A masterpiece of vulgarity, scatological humor, and violence: Pantagruel illustrated

André Derain | Untitled, pg. 16, in the book Pantagruel by François Rabelais, 1943 | Fine Arts Museums of San Francisco | © 2007 Artists Rights Society (ARS), New York / ADAGP, Paris

André Derain | Plaideurs, pg. 70, in the book Pantagruel by François Rabelais, 1943 | Fine Arts Museums of San Francisco | © 2007 Artists Rights Society (ARS), New York / ADAGP, Paris

The Horrible and Terrifying Deeds and Words of the Very Renowned Pantagruel King of the Dipsodes, Son of the Great Giant Gargantua (better known as simply Pantagruel) was the first in a series of five satirical books by the Franciscan monk and physician François Rabelais chronicling the outrageous adventures of the giants Gargantua and Pantagruel and friends.

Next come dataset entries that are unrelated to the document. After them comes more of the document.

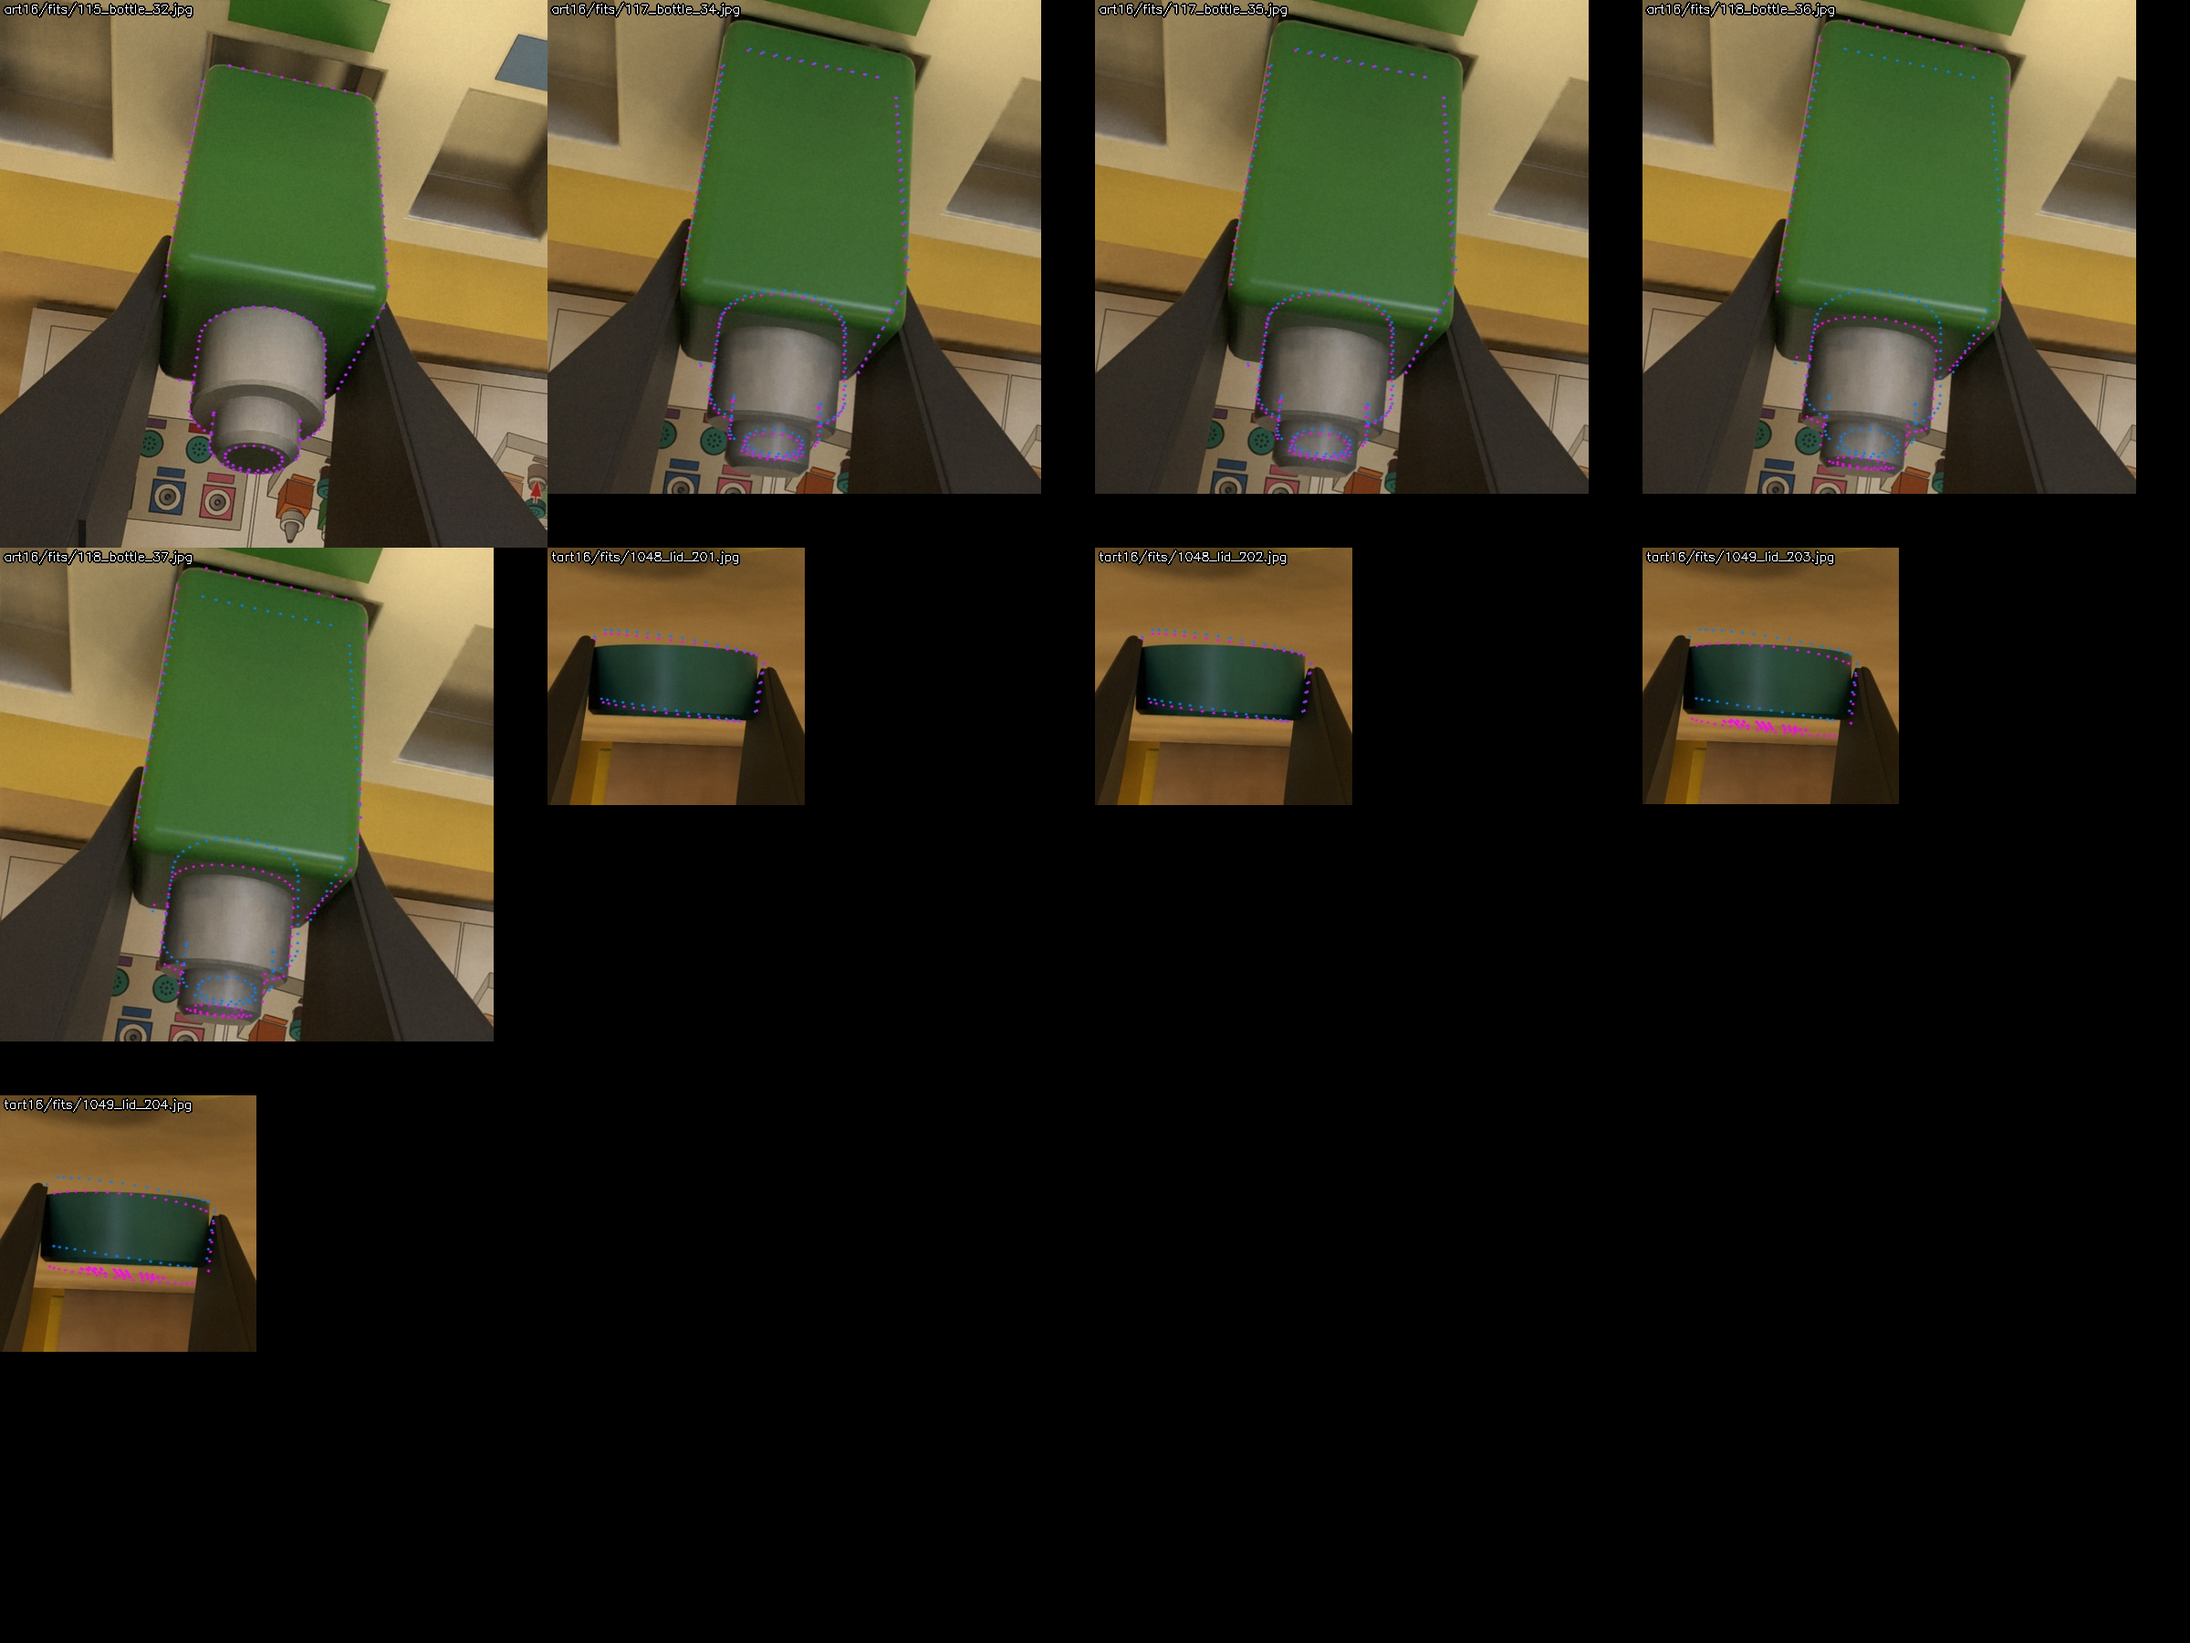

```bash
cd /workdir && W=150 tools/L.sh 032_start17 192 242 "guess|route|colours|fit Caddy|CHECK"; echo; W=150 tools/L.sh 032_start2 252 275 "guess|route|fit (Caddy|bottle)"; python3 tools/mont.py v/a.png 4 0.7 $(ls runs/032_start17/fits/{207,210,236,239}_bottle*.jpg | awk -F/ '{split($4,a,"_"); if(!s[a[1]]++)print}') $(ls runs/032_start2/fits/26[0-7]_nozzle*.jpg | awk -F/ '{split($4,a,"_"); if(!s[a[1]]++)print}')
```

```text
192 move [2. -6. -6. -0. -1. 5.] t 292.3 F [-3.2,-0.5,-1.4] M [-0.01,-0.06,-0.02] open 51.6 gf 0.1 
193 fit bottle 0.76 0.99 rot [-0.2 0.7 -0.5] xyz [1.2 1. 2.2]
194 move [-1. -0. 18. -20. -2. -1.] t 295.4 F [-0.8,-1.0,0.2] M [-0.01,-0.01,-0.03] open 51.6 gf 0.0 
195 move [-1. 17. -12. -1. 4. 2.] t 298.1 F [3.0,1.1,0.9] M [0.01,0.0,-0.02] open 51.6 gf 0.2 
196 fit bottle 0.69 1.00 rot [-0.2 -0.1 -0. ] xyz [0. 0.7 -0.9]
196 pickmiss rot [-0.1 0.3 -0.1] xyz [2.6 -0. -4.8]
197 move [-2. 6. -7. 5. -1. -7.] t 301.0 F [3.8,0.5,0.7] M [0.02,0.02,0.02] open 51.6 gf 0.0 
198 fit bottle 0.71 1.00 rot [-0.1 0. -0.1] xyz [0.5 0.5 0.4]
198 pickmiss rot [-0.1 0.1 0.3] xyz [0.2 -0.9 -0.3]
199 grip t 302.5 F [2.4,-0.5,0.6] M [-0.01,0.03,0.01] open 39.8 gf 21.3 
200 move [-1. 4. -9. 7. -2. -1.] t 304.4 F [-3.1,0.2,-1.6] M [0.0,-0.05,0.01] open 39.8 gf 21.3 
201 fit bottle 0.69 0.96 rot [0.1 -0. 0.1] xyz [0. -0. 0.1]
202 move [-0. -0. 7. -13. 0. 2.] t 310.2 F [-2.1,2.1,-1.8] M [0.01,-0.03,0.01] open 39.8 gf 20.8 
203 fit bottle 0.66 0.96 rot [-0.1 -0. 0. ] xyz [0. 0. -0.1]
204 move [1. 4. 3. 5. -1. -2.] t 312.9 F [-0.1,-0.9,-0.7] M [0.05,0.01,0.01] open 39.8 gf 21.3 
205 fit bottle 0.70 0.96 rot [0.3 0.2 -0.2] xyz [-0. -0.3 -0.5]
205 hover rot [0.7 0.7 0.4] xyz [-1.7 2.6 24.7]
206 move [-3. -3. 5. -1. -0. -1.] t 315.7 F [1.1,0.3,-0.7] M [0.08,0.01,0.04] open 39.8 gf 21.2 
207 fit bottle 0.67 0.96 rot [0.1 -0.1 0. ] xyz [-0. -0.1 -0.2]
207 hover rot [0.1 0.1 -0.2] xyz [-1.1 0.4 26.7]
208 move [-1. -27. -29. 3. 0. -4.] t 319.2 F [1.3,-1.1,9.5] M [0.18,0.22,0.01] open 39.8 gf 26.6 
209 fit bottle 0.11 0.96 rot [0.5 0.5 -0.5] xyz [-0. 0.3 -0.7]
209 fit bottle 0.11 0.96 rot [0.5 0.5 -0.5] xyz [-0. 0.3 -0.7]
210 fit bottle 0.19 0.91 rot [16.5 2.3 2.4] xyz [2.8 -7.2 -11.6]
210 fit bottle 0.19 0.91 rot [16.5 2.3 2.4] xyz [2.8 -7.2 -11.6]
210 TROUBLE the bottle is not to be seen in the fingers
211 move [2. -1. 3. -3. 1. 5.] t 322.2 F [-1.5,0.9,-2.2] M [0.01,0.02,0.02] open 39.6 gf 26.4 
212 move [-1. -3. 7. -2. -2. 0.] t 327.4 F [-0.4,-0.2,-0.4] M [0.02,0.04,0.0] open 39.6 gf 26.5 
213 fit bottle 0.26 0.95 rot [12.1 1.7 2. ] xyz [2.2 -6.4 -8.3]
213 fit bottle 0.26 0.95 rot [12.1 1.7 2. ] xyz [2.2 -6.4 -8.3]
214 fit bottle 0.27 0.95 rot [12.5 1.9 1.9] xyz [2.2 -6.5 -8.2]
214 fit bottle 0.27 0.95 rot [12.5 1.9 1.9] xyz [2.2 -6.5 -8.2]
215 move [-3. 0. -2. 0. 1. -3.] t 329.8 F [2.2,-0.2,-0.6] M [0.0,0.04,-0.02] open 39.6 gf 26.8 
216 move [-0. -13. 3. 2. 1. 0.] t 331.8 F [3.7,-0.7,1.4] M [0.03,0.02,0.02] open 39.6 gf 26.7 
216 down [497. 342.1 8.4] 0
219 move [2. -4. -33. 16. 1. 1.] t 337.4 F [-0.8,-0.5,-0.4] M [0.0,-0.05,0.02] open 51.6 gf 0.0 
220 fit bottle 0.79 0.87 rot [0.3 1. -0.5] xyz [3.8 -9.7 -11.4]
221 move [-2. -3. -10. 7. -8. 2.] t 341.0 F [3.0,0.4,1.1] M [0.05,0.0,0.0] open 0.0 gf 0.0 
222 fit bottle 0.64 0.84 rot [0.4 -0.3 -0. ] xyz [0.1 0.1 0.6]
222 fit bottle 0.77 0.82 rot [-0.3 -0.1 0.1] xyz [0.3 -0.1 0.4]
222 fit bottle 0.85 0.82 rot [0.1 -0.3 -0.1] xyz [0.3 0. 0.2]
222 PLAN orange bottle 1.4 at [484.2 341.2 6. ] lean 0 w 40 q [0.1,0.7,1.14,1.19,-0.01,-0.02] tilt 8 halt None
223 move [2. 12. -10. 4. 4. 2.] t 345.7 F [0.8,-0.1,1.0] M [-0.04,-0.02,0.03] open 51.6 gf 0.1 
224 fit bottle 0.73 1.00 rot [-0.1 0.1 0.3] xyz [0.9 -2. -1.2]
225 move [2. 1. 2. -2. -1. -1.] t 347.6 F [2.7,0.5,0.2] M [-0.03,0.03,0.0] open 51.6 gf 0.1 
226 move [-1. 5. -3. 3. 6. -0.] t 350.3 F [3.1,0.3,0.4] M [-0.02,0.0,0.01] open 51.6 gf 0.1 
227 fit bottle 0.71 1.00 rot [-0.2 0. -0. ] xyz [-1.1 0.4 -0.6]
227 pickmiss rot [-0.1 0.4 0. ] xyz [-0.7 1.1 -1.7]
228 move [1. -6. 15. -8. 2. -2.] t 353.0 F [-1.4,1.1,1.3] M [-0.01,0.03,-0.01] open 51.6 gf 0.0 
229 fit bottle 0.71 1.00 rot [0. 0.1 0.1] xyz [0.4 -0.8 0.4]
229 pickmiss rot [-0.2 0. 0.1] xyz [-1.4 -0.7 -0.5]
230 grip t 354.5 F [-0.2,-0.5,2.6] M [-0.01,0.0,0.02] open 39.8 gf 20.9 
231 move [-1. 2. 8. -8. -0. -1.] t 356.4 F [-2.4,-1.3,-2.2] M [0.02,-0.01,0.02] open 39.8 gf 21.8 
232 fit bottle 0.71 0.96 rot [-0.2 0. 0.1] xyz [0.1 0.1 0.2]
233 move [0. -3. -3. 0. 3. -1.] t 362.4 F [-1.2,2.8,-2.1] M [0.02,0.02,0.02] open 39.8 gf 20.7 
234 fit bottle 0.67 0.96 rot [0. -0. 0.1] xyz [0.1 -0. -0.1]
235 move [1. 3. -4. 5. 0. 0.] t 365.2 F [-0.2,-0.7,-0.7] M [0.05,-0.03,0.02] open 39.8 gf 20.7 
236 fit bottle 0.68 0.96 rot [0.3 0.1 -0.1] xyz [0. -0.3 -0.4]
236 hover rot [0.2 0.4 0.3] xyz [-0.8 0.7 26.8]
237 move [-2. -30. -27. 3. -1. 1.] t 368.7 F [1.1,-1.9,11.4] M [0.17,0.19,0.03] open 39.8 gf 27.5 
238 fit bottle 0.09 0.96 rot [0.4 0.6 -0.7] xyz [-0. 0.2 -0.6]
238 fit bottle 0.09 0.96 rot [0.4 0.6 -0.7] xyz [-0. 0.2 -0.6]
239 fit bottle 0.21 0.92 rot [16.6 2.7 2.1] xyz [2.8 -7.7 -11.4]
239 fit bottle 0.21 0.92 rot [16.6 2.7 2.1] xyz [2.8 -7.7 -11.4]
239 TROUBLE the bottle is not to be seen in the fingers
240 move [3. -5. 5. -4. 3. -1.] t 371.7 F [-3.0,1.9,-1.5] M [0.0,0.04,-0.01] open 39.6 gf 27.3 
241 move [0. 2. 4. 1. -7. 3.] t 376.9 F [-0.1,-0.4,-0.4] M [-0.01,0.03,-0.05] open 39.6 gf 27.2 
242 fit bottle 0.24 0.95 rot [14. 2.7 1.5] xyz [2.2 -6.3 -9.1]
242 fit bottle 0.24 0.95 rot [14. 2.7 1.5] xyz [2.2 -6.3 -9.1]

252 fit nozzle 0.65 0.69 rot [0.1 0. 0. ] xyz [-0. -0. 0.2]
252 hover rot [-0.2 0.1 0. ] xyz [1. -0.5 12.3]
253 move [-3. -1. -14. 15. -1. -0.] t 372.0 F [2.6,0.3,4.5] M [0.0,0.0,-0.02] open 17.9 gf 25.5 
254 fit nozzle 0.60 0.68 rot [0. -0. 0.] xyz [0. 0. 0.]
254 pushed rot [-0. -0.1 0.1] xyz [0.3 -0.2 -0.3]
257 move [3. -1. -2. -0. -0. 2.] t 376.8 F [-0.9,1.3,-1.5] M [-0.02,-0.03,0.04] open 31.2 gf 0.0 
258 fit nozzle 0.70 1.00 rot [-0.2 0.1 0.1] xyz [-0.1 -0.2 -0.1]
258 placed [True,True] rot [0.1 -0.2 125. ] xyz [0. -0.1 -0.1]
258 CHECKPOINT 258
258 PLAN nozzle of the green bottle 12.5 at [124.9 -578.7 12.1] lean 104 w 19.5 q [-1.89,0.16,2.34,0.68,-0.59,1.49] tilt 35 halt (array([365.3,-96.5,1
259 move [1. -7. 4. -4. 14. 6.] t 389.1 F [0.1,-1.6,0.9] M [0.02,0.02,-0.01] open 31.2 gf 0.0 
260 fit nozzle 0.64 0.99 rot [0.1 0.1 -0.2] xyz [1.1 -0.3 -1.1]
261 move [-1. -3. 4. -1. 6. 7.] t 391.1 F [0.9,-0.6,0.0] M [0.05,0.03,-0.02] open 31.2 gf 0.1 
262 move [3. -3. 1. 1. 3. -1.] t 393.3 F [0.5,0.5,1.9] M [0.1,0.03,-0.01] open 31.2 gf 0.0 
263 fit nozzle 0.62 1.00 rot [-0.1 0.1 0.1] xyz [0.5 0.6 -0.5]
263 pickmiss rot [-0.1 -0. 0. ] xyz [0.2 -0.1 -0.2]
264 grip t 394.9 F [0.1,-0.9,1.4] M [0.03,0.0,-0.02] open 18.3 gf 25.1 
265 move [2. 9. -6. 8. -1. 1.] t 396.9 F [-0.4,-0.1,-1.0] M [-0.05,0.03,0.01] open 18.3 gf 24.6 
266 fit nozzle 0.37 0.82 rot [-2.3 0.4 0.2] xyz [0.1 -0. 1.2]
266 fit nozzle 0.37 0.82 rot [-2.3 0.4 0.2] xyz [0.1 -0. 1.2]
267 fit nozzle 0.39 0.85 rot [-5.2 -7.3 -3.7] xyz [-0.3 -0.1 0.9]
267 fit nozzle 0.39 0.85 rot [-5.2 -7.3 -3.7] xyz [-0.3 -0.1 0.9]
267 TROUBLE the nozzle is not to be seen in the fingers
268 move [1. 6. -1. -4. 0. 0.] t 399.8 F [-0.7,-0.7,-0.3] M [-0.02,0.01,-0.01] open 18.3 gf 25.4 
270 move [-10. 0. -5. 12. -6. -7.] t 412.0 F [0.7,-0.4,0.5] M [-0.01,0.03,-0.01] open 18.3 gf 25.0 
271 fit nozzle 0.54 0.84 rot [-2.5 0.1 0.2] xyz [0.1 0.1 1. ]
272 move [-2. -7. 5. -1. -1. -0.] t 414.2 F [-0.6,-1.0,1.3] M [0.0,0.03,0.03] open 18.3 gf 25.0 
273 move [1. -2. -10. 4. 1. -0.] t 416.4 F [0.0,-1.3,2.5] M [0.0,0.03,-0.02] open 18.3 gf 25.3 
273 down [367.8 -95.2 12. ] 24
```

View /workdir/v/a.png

Published around 1532, Pantagruel is rife with vulgarity, scatological humor, and violence. In spite (or possibly because) of being condemned by the church and deemed obscene by the censors of the Sorbonne, the books proved very popular. In testimony to the author’s continuing influence, Merriam-Webster defines Rabelaisian as “marked by gross robust humor, extravagance of caricature, or bold naturalism.”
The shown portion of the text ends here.